DOMINGO XXVI DEL TIEMPO ORDINARIO,
ciclo a
Ezequiel
18,25-28 ; Salmo 24; Filipenses 2,1-11; Mateo 21, 28-32
Hay gente –que movidas por
criterios mundanos- se atreven a dar el siguiente consejo: «Es que uno tiene que probar de todo en la
vida» y siguen diciendo «es que sino
¿cómo sabrás lo que quieres hacer?». Yo lo único que sé es que si te
invitan a un banquete y te zampas todos los entremeses y te atiborras a alcohol
y refrescos, cuando llega lo bueno –la merluza, el lechazo, las chuletillas de
cordero, el solomillo de cerdo y el sabroso pastel- ya no te entra ni el aire
de lo hinchado que estás. Antes te has atiborrado en las menudencias pues ahora
no puedes disfrutar de las cosas que son realmente exquisitas.
En
la Vida Cristiana sucede tres cuartos de lo mismo. El Demonio ya se procura de
que nos atiborremos de pequeñas cosas para que nuestro apetito se mal eduque,
se pervierta llegándonos a incapacitar para poder saborear las cosas buenas y
santas que Dios nos ofrece.
Protestamos
contra Dios y comentamos –tal y como lo dice el profeta Ezequiel- que «no es justo el proceder del Señor». Es
que resulta que ese chico o esa chica de la universidad o del trabajo ‘está
cañón’ y quisiera algo con él, aunque yo
sé que ‘eso no me va a llevar a ningún bien puerto’ y que, tanto a corto como a
largo plazo, me va a hacer sufrir. Es que resulta que ahora que estoy de fiesta
me voy a divertir bebiendo y así disfruto al máximo de la noche y así me
desinhibo haciendo cosas que, en condiciones normales, no me atrevería. Es que
resulta que, estando pagando una hipoteca de la casa, me pido un préstamo al
banco para irme de crucero o de vacaciones al otro lado del planeta aunque
luego no tenga dinero durante el resto del año para otras cosas más necesarias.

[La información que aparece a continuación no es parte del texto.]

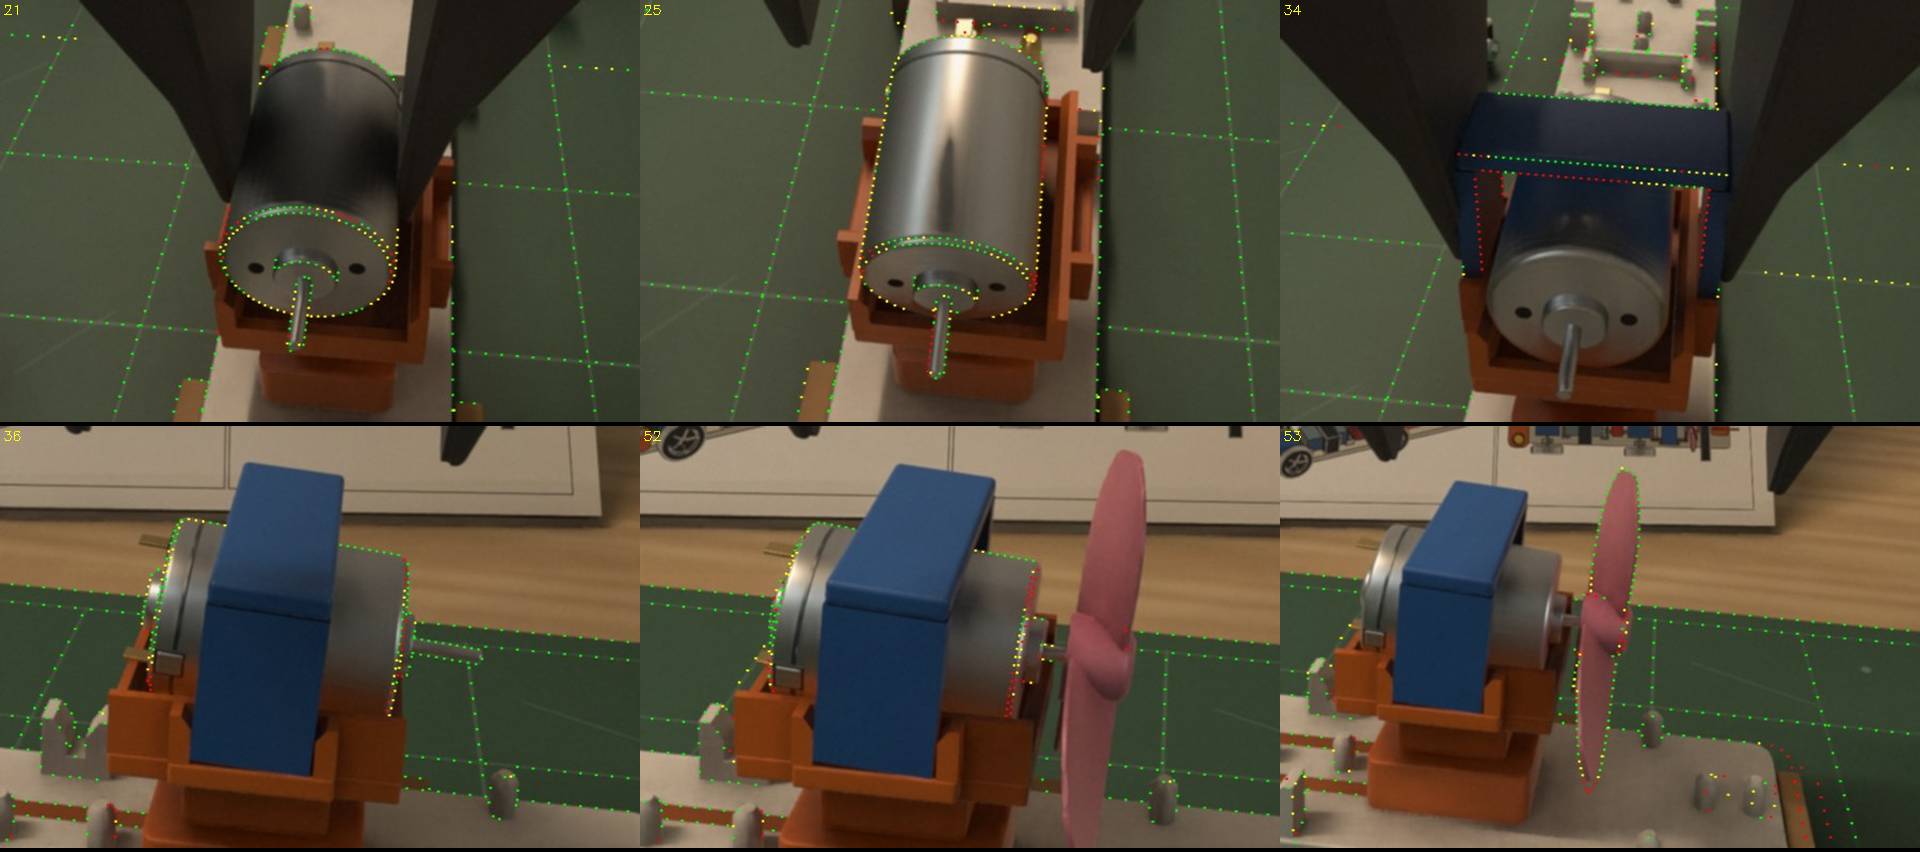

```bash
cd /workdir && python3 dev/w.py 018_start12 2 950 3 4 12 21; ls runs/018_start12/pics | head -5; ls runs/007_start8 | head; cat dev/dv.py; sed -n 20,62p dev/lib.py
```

Es que resulta que estoy de juerga y ‘he hecho novillos’ no asistiendo a las
clases y un compañero de la clase –con el fin de ayudar- me comenta los deberes
mandados por el profesor y le salto de malas formas por ‘romperme el rollo’ de
estar olvidándome de todas mis obligaciones. Porque yo solo me centro en lo que me apetece ahora y no en las consecuencias. Por eso el profeta Ezequiel pone ‘el dedo en
la yaga’ manifestándonos una verdad que nosotros, muy a menudo, no queremos ni
oír: «Escucha, casa de Israel: ¿es injusto
mi proceder?, ¿o no es vuestro proceder el que es injusto? Cuando el justo se
aparta de su justicia, comete maldad y muere, muere por la maldad que cometió».
Ahora bien, que cada cual se aplique el cuento.
La voluntad no aparece
como de la nada, tal y como sucede con el cardo borriquero y las zarzas que se
multiplican por doquier cuando no se cuida una tierra. La voluntad hay que forjarla; hay que trabajarla, y no con pesas de
gimnasio sino de rodillas ante el
Sagrario, con la Palabra de Dios iluminándonos, con el sacramento del Perdón
para sanarnos, con la Eucaristía para alimentarnos y con una comunidad de
hermanos donde caminar juntos. Y esto se hace en una Comunidad Cristiana
y una Comunidad Cristiana no es un colectivo de personas que acuden, con mayor
o menor frecuencia, al culto. Una Comunidad Cristiana es esos seguidores de
Jesucristo que «se mantienen unánimes y
concordes con un mismo amor y un mismo sentir» y esto no aparece por
generación espontánea: Es Dios quien nos lo regala y nosotros que aceptamos ese
don.
Dice San Pablo «tened entre vosotros los sentimientos
propios de Cristo Jesús». San Pablo
nos plantea una hoja de ruta para tener esos mismos sentimientos de Cristo:
«Manteneos unánimes y concordes en un mismo amor; no obréis por rivalidad ni
por ostentación; dejaos guiar por la humildad; nos os encerréis a vuestros
propios intereses, sino buscad todos el interés de los demás». Ese «tened entre
vosotros» implica una convivencia en el marco de una Comunidad que camina
juntos tras los pasos de Cristo. Implica un tiempo que yo dedico a esos
hermanos en concreto porque es ahí, en esa comunidad, donde se me concreta el
rostro de la Iglesia y descubro la presencia de Cristo.
Cuando uno va a apagar un
gran incendio no va con un pequeño cubo de agua y se vuelve a otras labores
como si ese incendio se hubiera sofocado. Cuando uno afronta un incendio dedica
todo el tiempo y los recursos precisos para poderlo sofocar y así garantizar
que no vuelva a revivir. Lo mismo en la vida cristiana: cuando un cristiano
quiere encontrarse con Cristo no puede acudir a una Misa –y si acude-, pensando
que la sed de Dios ha quedado saciada por una temporada, ya que lo único que se
ha hecho ha sido, tal vez, ‘calmar la conciencia’ y ‘cumplir con una norma’.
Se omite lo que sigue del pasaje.